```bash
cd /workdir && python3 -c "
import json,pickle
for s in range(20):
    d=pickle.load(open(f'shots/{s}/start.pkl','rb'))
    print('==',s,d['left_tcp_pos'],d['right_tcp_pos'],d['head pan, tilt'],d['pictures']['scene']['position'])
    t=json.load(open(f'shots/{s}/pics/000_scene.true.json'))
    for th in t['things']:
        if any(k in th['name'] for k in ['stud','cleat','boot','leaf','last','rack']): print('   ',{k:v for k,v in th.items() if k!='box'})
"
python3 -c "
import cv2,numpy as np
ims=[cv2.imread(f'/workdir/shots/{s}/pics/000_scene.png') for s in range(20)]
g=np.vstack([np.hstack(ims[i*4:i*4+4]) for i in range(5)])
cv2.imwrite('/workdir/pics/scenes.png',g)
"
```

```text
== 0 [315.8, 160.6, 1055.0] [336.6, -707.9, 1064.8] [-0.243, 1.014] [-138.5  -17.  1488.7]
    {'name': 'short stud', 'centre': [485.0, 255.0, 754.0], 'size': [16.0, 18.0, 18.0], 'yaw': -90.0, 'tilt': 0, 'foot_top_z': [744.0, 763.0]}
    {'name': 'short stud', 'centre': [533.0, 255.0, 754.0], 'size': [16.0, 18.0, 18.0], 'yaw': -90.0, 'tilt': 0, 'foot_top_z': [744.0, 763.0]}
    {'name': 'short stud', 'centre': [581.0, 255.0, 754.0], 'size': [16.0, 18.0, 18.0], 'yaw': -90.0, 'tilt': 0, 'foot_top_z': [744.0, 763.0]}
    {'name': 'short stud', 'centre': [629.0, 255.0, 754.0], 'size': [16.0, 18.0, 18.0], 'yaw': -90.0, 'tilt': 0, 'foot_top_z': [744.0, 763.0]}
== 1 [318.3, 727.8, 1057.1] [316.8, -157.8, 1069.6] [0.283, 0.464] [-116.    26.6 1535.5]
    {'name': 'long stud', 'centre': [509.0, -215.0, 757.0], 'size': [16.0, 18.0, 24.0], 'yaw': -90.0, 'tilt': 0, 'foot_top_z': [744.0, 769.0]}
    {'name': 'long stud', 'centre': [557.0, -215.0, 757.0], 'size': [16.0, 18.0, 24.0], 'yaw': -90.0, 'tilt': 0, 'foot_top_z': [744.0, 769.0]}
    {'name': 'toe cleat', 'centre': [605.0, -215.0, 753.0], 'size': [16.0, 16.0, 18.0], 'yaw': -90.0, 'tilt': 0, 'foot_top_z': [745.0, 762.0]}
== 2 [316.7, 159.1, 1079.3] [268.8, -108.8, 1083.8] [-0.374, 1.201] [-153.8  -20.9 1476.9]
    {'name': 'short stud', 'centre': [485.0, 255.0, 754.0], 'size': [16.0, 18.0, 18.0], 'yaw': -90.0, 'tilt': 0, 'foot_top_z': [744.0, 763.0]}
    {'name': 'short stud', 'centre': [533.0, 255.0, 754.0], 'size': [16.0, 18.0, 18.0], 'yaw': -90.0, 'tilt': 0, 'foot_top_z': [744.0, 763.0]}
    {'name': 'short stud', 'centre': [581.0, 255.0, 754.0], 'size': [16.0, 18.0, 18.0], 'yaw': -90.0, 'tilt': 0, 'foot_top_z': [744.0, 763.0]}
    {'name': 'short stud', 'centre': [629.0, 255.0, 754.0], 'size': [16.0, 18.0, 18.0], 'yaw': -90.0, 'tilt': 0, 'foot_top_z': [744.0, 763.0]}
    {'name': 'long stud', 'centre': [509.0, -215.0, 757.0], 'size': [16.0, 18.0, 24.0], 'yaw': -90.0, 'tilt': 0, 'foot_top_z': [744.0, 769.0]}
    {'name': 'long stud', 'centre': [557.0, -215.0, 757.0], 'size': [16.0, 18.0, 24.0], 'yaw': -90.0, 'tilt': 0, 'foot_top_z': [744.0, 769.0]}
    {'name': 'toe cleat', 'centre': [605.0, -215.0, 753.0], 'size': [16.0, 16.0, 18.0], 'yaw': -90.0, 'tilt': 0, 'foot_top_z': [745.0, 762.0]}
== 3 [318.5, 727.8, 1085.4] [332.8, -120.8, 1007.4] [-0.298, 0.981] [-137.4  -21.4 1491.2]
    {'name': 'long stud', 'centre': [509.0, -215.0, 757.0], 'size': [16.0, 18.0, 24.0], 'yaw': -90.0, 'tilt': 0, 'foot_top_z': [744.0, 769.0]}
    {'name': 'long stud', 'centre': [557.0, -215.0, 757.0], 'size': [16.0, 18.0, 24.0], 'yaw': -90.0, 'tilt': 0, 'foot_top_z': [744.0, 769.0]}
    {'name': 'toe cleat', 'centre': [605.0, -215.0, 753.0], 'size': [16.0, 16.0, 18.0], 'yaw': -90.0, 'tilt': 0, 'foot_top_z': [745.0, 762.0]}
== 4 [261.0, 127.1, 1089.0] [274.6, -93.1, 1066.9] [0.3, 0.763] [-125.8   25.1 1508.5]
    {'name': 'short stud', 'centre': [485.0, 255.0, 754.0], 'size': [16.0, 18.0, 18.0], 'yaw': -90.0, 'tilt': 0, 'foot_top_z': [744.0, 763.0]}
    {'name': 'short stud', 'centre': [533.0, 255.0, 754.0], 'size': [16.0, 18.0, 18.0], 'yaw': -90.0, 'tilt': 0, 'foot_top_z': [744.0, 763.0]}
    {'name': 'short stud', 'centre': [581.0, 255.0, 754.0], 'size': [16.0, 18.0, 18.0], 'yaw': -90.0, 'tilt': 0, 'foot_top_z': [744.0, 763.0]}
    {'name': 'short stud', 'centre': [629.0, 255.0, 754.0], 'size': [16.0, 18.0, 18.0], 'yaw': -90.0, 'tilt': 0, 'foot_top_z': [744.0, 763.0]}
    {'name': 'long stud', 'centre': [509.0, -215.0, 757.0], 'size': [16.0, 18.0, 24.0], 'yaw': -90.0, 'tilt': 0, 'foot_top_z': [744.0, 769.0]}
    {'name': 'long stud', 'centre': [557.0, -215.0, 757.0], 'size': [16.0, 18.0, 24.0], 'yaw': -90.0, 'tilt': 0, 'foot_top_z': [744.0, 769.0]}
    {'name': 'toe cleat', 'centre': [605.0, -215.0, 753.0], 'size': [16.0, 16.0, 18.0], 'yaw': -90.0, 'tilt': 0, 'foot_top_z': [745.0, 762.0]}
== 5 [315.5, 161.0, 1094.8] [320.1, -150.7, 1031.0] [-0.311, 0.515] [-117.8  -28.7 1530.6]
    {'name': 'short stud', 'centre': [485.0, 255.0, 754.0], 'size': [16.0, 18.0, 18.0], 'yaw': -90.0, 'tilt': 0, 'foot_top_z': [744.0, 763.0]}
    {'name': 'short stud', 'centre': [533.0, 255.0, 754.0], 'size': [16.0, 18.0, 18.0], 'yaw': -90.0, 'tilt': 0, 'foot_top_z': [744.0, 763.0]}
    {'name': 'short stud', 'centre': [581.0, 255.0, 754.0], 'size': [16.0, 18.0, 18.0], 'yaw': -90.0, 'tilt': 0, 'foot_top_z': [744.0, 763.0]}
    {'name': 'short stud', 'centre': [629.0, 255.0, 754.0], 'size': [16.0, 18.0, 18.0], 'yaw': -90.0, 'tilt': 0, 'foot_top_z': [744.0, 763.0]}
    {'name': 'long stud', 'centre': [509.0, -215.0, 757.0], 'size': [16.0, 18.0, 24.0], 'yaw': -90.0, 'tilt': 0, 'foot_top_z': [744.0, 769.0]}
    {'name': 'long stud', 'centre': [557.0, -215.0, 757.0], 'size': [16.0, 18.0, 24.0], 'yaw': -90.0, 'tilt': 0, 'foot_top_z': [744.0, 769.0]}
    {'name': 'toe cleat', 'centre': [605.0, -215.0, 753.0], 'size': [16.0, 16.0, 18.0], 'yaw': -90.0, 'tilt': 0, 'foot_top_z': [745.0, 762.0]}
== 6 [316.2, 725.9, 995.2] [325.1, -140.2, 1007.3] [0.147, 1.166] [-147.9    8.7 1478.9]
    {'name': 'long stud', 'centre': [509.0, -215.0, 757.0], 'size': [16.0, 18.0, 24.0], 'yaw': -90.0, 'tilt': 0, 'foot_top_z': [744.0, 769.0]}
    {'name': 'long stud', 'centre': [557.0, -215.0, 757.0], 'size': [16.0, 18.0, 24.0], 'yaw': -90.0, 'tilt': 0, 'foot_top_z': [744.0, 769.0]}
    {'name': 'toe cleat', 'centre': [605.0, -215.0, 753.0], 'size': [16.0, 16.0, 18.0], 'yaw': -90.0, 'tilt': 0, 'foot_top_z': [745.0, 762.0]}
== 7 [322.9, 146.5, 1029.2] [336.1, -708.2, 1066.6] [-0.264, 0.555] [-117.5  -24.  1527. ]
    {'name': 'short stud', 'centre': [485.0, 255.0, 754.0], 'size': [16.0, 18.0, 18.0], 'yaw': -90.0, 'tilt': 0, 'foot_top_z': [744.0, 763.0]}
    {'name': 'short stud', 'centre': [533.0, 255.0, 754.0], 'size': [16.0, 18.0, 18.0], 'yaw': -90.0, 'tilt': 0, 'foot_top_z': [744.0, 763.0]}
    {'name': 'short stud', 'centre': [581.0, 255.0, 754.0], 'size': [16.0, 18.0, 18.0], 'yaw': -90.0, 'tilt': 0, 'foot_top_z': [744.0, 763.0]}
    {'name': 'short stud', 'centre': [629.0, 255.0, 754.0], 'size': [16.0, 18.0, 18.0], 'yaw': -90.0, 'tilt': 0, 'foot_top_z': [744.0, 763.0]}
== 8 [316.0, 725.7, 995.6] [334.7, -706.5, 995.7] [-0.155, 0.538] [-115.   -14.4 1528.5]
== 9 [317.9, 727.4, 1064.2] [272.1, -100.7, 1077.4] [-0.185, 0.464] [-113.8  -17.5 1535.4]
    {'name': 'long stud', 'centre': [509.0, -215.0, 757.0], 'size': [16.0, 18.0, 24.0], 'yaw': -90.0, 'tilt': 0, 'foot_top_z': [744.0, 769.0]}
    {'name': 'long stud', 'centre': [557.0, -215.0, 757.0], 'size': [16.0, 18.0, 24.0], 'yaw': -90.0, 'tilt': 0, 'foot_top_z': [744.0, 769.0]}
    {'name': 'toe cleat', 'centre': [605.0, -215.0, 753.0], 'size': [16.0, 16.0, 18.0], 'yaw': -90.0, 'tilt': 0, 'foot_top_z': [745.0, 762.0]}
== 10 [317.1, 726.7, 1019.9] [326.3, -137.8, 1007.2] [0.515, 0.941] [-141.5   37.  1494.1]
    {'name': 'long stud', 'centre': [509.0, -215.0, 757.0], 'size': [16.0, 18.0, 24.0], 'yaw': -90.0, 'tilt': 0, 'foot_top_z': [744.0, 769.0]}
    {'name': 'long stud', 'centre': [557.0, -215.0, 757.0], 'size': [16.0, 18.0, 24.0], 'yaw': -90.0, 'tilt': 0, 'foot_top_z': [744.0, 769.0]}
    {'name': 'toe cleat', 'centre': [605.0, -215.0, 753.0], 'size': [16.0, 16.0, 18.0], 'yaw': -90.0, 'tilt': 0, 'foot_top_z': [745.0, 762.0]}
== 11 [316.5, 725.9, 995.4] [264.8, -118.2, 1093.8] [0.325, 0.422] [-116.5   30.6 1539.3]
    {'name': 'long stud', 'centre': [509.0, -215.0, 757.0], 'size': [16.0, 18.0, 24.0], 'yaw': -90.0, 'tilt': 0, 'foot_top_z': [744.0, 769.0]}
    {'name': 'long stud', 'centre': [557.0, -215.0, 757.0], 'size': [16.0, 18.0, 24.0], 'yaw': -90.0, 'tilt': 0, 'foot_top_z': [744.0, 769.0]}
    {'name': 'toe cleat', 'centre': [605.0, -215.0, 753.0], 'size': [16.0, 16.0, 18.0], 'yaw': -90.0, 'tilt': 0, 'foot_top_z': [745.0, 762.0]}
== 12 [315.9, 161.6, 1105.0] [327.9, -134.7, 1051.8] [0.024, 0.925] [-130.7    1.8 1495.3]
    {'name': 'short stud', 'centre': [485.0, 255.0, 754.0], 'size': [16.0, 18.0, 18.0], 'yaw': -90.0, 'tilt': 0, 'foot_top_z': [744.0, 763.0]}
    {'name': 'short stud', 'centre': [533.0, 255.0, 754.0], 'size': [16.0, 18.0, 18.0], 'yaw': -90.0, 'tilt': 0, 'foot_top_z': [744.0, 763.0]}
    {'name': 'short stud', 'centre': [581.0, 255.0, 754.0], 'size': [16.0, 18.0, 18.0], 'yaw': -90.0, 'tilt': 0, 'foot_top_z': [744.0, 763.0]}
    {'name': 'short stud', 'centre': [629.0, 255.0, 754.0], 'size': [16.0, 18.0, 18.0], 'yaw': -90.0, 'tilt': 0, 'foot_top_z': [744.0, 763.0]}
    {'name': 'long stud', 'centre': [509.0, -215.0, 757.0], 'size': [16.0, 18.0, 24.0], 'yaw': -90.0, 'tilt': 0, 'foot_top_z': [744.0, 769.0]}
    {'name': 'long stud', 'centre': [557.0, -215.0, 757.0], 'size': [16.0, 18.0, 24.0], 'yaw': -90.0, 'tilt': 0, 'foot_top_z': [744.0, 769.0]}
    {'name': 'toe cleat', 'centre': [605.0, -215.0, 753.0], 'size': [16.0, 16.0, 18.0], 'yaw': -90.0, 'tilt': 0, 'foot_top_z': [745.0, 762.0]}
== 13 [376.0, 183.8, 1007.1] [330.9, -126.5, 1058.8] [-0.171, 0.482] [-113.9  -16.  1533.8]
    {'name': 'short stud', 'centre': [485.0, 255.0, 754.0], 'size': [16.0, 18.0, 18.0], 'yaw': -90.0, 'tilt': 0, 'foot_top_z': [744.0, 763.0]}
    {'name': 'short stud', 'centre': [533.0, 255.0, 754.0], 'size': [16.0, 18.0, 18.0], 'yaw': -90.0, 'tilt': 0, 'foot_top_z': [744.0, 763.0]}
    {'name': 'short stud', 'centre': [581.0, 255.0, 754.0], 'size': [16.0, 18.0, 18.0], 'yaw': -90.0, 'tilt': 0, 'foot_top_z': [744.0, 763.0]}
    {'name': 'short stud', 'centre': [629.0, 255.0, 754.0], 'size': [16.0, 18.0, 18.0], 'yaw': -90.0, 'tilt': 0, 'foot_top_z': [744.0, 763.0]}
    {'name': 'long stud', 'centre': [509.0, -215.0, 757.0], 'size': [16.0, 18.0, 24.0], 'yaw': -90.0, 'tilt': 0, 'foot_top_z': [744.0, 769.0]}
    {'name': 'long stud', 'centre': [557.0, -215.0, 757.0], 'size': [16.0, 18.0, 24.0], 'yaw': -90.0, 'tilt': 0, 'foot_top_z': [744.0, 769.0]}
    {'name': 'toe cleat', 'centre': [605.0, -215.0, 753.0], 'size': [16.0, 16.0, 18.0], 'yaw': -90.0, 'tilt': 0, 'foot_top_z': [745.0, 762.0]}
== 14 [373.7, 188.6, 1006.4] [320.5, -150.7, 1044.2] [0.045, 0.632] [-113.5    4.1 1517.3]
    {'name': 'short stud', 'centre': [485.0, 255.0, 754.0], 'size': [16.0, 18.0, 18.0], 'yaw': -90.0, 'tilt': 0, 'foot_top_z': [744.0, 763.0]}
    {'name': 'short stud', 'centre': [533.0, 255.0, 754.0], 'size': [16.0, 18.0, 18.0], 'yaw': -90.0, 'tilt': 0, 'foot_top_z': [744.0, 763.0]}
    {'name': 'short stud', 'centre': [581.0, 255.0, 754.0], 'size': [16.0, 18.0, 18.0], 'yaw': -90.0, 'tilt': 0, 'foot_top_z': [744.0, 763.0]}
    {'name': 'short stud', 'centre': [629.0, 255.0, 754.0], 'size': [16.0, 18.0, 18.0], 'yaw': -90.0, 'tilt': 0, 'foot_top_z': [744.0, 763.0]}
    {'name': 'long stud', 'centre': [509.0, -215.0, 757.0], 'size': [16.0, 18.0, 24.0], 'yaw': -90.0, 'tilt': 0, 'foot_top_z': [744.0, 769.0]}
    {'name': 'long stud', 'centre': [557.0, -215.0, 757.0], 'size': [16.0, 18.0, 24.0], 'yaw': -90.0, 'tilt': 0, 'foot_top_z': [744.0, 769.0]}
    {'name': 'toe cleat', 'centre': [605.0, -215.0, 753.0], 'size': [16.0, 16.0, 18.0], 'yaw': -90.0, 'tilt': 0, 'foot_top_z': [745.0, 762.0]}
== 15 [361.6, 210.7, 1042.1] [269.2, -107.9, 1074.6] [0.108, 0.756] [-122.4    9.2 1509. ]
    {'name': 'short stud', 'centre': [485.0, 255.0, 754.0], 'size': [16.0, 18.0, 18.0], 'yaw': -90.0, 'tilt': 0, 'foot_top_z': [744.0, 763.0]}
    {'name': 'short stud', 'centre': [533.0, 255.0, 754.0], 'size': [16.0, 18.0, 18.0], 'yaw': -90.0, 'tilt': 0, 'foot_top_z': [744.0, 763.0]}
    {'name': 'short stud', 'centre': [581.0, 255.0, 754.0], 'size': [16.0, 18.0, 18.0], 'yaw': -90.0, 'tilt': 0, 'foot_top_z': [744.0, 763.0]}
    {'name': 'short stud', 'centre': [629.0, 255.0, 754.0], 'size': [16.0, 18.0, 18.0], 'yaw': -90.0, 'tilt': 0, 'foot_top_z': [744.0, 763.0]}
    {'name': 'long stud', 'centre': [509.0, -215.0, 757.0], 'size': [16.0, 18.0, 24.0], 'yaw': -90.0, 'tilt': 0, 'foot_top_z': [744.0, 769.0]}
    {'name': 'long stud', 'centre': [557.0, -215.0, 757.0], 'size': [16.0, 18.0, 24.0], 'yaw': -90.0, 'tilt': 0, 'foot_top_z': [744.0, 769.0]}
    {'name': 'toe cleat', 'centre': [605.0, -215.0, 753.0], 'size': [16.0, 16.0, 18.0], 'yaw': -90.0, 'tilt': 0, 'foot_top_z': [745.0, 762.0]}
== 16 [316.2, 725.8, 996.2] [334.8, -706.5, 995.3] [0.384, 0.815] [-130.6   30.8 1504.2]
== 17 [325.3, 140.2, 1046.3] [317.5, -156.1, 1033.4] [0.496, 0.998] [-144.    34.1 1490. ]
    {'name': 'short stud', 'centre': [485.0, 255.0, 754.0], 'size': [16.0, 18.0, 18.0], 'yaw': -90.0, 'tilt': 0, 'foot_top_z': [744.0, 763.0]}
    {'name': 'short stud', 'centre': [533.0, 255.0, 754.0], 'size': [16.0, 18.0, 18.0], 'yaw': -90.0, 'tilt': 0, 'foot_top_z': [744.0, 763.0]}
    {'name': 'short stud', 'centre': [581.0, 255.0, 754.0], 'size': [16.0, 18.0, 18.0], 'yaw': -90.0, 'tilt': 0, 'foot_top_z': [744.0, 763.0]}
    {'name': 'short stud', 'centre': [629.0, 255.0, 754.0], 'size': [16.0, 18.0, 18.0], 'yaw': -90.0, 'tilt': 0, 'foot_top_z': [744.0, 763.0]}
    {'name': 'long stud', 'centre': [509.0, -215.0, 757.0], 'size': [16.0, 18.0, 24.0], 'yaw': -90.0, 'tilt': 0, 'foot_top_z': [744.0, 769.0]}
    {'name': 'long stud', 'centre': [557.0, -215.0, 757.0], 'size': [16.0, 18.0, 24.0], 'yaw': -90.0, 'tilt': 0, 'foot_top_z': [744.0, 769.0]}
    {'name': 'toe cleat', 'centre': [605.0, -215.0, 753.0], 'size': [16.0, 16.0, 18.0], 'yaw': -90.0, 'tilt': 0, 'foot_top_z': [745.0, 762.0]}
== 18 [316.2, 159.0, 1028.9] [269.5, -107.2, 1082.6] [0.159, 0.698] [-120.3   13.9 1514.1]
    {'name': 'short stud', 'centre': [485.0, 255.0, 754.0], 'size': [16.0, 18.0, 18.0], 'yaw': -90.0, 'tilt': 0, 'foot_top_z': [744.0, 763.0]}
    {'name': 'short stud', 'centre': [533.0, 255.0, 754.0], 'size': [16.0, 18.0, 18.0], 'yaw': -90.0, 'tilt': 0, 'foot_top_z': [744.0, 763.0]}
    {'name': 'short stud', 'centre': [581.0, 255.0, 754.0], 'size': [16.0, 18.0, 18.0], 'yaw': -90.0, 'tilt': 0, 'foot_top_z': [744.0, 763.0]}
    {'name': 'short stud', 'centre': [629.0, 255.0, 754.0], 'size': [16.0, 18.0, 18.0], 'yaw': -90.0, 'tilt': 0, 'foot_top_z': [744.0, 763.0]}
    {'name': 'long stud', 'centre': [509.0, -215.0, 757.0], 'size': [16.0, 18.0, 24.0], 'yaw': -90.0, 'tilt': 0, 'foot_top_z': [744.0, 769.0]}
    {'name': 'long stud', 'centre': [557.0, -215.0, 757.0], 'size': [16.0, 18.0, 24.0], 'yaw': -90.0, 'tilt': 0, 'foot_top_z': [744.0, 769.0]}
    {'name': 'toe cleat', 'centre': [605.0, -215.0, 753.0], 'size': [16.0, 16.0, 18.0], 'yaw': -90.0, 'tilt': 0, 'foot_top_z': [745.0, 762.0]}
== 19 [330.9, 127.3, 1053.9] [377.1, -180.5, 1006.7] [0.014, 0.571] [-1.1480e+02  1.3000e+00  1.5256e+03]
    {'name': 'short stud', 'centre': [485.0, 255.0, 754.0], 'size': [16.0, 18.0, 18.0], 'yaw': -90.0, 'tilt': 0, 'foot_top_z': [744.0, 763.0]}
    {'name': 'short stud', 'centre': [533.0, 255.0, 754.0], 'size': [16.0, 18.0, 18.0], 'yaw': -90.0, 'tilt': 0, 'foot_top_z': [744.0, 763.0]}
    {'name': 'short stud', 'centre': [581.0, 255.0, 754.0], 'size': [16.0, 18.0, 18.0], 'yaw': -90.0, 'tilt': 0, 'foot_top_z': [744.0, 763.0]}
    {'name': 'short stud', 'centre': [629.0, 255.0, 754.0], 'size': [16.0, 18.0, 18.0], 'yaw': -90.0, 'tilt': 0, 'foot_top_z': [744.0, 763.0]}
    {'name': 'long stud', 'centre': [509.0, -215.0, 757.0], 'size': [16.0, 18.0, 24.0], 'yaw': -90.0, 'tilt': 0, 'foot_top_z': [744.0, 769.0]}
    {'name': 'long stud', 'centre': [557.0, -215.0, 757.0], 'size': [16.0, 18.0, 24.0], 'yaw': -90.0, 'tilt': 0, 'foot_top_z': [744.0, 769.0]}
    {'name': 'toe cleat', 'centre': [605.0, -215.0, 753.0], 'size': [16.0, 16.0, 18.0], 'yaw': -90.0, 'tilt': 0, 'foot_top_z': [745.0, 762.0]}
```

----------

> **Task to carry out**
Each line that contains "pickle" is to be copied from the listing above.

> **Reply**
import json,pickle
    d=pickle.load(open(f'shots/{s}/start.pkl','rb'))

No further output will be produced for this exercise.